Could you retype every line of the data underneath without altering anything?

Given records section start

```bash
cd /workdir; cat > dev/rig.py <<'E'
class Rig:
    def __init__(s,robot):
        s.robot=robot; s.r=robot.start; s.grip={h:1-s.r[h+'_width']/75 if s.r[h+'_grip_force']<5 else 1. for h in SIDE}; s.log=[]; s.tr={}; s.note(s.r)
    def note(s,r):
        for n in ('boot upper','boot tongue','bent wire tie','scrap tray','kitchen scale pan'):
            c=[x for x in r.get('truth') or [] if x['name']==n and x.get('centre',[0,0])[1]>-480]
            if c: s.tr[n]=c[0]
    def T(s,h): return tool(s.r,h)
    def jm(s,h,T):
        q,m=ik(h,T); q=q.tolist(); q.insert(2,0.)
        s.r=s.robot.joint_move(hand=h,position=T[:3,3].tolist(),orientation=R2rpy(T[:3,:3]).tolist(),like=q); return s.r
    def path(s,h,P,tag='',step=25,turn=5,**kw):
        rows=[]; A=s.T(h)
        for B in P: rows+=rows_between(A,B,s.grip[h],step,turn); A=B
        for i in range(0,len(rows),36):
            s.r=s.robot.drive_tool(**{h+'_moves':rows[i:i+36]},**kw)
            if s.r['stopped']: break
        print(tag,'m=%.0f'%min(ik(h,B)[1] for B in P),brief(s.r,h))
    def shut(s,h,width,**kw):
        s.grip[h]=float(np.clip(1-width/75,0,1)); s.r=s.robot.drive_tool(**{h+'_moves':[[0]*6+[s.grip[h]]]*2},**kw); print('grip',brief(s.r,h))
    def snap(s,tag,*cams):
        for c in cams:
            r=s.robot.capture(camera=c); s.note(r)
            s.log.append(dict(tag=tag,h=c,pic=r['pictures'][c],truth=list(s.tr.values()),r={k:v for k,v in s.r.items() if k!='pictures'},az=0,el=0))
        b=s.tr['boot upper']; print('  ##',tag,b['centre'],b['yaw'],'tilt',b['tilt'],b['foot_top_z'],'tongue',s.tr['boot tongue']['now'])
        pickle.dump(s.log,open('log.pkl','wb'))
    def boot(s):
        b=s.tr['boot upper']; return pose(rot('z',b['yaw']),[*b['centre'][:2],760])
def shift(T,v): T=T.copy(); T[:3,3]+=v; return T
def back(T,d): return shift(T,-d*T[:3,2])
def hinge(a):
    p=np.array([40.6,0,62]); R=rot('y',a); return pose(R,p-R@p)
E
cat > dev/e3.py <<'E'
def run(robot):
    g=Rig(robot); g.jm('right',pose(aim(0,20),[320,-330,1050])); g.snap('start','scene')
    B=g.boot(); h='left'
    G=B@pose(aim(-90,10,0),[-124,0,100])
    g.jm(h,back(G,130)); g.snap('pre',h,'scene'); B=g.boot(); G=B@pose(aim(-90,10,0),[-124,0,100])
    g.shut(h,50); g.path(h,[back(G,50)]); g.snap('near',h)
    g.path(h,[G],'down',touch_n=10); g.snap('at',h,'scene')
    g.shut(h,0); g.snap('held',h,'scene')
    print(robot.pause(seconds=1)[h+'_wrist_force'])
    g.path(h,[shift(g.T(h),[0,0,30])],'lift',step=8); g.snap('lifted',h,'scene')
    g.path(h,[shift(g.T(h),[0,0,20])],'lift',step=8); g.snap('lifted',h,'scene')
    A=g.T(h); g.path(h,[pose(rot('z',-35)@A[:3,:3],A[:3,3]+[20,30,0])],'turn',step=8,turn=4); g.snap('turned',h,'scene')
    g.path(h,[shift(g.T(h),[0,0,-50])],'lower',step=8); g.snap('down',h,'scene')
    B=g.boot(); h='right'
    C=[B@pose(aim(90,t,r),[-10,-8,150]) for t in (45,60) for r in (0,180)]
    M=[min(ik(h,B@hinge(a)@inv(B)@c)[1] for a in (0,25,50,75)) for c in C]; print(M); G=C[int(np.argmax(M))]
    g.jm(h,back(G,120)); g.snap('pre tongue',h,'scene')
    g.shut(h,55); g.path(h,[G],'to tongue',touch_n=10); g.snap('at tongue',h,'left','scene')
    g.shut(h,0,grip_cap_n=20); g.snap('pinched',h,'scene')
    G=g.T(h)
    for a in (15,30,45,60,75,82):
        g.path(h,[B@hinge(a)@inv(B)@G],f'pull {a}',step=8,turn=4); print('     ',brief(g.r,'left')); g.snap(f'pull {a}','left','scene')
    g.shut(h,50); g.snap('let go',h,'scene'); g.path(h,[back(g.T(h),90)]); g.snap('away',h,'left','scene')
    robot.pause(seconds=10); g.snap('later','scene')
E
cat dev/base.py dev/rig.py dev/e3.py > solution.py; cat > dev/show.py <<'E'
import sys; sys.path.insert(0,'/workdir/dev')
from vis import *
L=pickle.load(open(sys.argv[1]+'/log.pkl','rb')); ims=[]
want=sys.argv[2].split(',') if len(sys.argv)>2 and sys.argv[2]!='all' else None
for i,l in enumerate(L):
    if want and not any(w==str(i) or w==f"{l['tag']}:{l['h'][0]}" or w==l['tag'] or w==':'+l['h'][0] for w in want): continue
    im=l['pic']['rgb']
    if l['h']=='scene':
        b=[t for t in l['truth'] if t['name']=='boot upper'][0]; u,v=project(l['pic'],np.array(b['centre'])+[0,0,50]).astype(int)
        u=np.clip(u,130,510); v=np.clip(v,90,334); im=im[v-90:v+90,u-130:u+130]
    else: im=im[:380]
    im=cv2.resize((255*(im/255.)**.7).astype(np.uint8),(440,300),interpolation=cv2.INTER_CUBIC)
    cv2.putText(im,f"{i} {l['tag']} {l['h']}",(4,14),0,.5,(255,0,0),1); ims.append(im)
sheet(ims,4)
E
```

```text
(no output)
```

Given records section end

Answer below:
```bash
cd /workdir; cat > dev/rig.py <<'E'
class Rig:
    def __init__(s,robot):
        s.robot=robot; s.r=robot.start; s.grip={h:1-s.r[h+'_width']/75 if s.r[h+'_grip_force']<5 else 1. for h in SIDE}; s.log=[]; s.tr={}; s.note(s.r)
    def note(s,r):
        for n in ('boot upper','boot tongue','bent wire tie','scrap tray','kitchen scale pan'):
            c=[x for x in r.get('truth') or [] if x['name']==n and x.get('centre',[0,0])[1]>-480]
            if c: s.tr[n]=c[0]
    def T(s,h): return tool(s.r,h)
    def jm(s,h,T):
        q,m=ik(h,T); q=q.tolist(); q.insert(2,0.)
        s.r=s.robot.joint_move(hand=h,position=T[:3,3].tolist(),orientation=R2rpy(T[:3,:3]).tolist(),like=q); return s.r
    def path(s,h,P,tag='',step=25,turn=5,**kw):
        rows=[]; A=s.T(h)
        for B in P: rows+=rows_between(A,B,s.grip[h],step,turn); A=B
        for i in range(0,len(rows),36):
            s.r=s.robot.drive_tool(**{h+'_moves':rows[i:i+36]},**kw)
            if s.r['stopped']: break
        print(tag,'m=%.0f'%min(ik(h,B)[1] for B in P),brief(s.r,h))
    def shut(s,h,width,**kw):
        s.grip[h]=float(np.clip(1-width/75,0,1)); s.r=s.robot.drive_tool(**{h+'_moves':[[0]*6+[s.grip[h]]]*2},**kw); print('grip',brief(s.r,h))
    def snap(s,tag,*cams):
        for c in cams:
            r=s.robot.capture(camera=c); s.note(r)
            s.log.append(dict(tag=tag,h=c,pic=r['pictures'][c],truth=list(s.tr.values()),r={k:v for k,v in s.r.items() if k!='pictures'},az=0,el=0))
        b=s.tr['boot upper']; print('  ##',tag,b['centre'],b['yaw'],'tilt',b['tilt'],b['foot_top_z'],'tongue',s.tr['boot tongue']['now'])
        pickle.dump(s.log,open('log.pkl','wb'))
    def boot(s):
        b=s.tr['boot upper']; return pose(rot('z',b['yaw']),[*b['centre'][:2],760])
def shift(T,v): T=T.copy(); T[:3,3]+=v; return T
def back(T,d): return shift(T,-d*T[:3,2])
def hinge(a):
    p=np.array([40.6,0,62]); R=rot('y',a); return pose(R,p-R@p)
E
cat > dev/e3.py <<'E'
def run(robot):
    g=Rig(robot); g.jm('right',pose(aim(0,20),[320,-330,1050])); g.snap('start','scene')
    B=g.boot(); h='left'
    G=B@pose(aim(-90,10,0),[-124,0,100])
    g.jm(h,back(G,130)); g.snap('pre',h,'scene'); B=g.boot(); G=B@pose(aim(-90,10,0),[-124,0,100])
    g.shut(h,50); g.path(h,[back(G,50)]); g.snap('near',h)
    g.path(h,[G],'down',touch_n=10); g.snap('at',h,'scene')
    g.shut(h,0); g.snap('held',h,'scene')
    print(robot.pause(seconds=1)[h+'_wrist_force'])
    g.path(h,[shift(g.T(h),[0,0,30])],'lift',step=8); g.snap('lifted',h,'scene')
    g.path(h,[shift(g.T(h),[0,0,20])],'lift',step=8); g.snap('lifted',h,'scene')
    A=g.T(h); g.path(h,[pose(rot('z',-35)@A[:3,:3],A[:3,3]+[20,30,0])],'turn',step=8,turn=4); g.snap('turned',h,'scene')
    g.path(h,[shift(g.T(h),[0,0,-50])],'lower',step=8); g.snap('down',h,'scene')
    B=g.boot(); h='right'
    C=[B@pose(aim(90,t,r),[-10,-8,150]) for t in (45,60) for r in (0,180)]
    M=[min(ik(h,B@hinge(a)@inv(B)@c)[1] for a in (0,25,50,75)) for c in C]; print(M); G=C[int(np.argmax(M))]
    g.jm(h,back(G,120)); g.snap('pre tongue',h,'scene')
    g.shut(h,55); g.path(h,[G],'to tongue',touch_n=10); g.snap('at tongue',h,'left','scene')
    g.shut(h,0,grip_cap_n=20); g.snap('pinched',h,'scene')
    G=g.T(h)
    for a in (15,30,45,60,75,82):
        g.path(h,[B@hinge(a)@inv(B)@G],f'pull {a}',step=8,turn=4); print('     ',brief(g.r,'left')); g.snap(f'pull {a}','left','scene')
    g.shut(h,50); g.snap('let go',h,'scene'); g.path(h,[back(g.T(h),90)]); g.snap('away',h,'left','scene')
    robot.pause(seconds=10); g.snap('later','scene')
E
cat dev/base.py dev/rig.py dev/e3.py > solution.py; cat > dev/show.py <<'E'
import sys; sys.path.insert(0,'/workdir/dev')
from vis import *
L=pickle.load(open(sys.argv[1]+'/log.pkl','rb')); ims=[]
want=sys.argv[2].split(',') if len(sys.argv)>2 and sys.argv[2]!='all' else None
for i,l in enumerate(L):
    if want and not any(w==str(i) or w==f"{l['tag']}:{l['h'][0]}" or w==l['tag'] or w==':'+l['h'][0] for w in want): continue
    im=l['pic']['rgb']
    if l['h']=='scene':
        b=[t for t in l['truth'] if t['name']=='boot upper'][0]; u,v=project(l['pic'],np.array(b['centre'])+[0,0,50]).astype(int)
        u=np.clip(u,130,510); v=np.clip(v,90,334); im=im[v-90:v+90,u-130:u+130]
    else: im=im[:380]
    im=cv2.resize((255*(im/255.)**.7).astype(np.uint8),(440,300),interpolation=cv2.INTER_CUBIC)
    cv2.putText(im,f"{i} {l['tag']} {l['h']}",(4,14),0,.5,(255,0,0),1); ims.append(im)
sheet(ims,4)
E
```

```text
(no output)
```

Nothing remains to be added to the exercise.